• Steve Jones - SSC Editor (4/3/2013)

    If I can't count on better services than I get in-house, I'm not sure there are many advantages to moving.

    For the sake of discussion, I'll play devil's pedantic advocate... "better services" and "many advantages" might be subjective. 🙂

    You could buy hardware, pay licensing costs, additional backup time/storage, and a DBA salary to have in-house services. You might even be able to find a DBA that is 100% dedicated to keeping everything running ideally-optimal. I have no idea how to estimate the true TCO for this setup.

    You could make almost all of this someone else's problem for a fraction of that cost. Again, I am not familiar with true costs of cloud services under real-world usage patterns - but let's call it somewhere between 10% and 50%. I understand the initial purchase is depreciated but the DBA salary is probably fixed or rising over years as is the amount of data to backup, etc.

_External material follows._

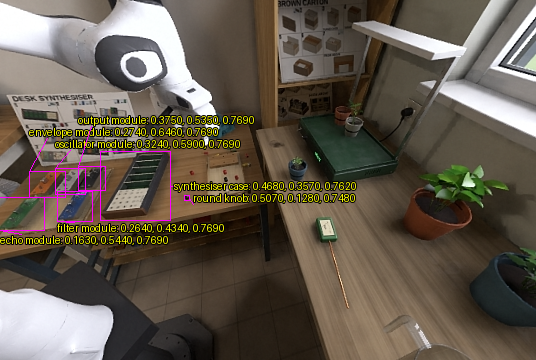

    What is the percentage of downtime from a cloud provider? 1%? 5%? Now it's a matter of expected utility (ok, so that's a game theory term for "bet" or "gamble") Is it worth 10x the cost to reduce the 1% event to 0% (or 2x the cost to reduce 5% to 0%) This also perhaps unrealistically assumes the in-house error percentage is 0% - the question might be: is it worth 10x the cost to reduce the 1% failure of big/impersonal cloud to the 0.5% failure rate of an extra careful person-I-know.

    If the cost of the 1% event exceeds the difference in maintenance cost for the in-house solution, the choice is clear. I imagine the real cost of that 1% downtime is frayed nerves for our stakeholders, but that lost revenue for small-mid size business is less than the cost to guard against.

    I know a DBA isn't supposed to roll dice; however, in many cases there needs to be a balance between acceptable risk and cost to mitigate those risks.